Así, los vacacionistas que llegaron este fin de semana y que no alquilaron habitaciones en las zonas Diamante, Dorada o Náutica del puerto decidieron acondicionar su vehículo para hacerlo hotel.

Hubo quienes durmieron en la cajuela o en los sillones de los vehículos y se cubrieron con cobijas o toallas, para evitar los rayos del sol y la mirada de curiosos.

Otras familias que arribaron en autobús de plano sacaron sus cobijas y pernoctaron sobre la arena y muy cerca del mar en las playas Hornos, Tamarindo y Papagayo, sin que la autoridad se los impidiera.

Eso sí, muy temprano los turistas se levantaron con todas sus pertenencias y se dirigieron al autobús en el que llegaron.

Algunos ya hasta se habían bañado y se preparaban para desayunar y comprar más alimentos en los centros comerciales.

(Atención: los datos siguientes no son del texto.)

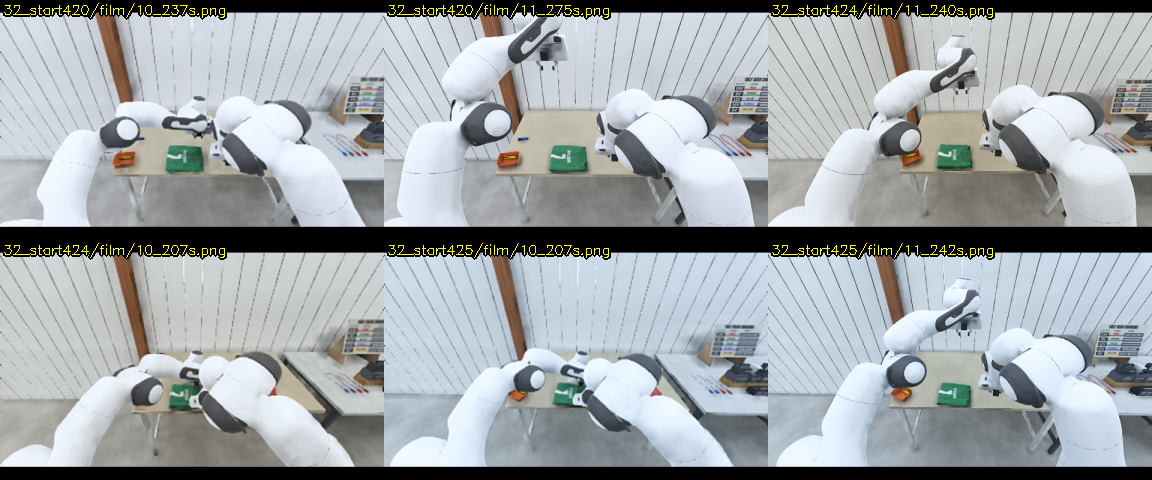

Durante un recorrido hecho por MILENIO, cerca de las siete de la mañana, se comprobó que los turistas durmieron tanto en cajuelas y asientos de vehículos medianos como adentro de camionetas.

A lo largo de la costera, en el tramo de Playa Hornos hasta adelante del Asta Bandera, se podía observar camionetas y automóviles con sus propietarios dormidos.

Otros más seguían con los festejos de la Semana Santa acompañados de bebidas alcohólicas y botanas.

Las ropas mojadas por las aguas de la bahía de Santa Lucía se quedaron colgadas tanto en las ventanas como en los toldos de los vehículos, para ser usadas de nuevo ayer por la mañana para regresar a sus destinos.

Los rayos del sol fueron otro motivo para que los visitantes se levantaran a disfrutar otra vez de las cálidas aguas del puerto de Acapulco.

De inmediato la vendimia se instaló en las aceras para ofrecer productos como café y pan de San Marcos, quesadillas, agua de sabores y las socorridas cervezas para la resaca.

De esa manera terminó la Semana Santa y con ella la partida de los huéspedes de los autohoteles que se observaron por toda la zona turística de Acapulco y que seguramente regresarán, pues ocuparon un lugar de privilegio sin mayor costo y con mucha seguridad.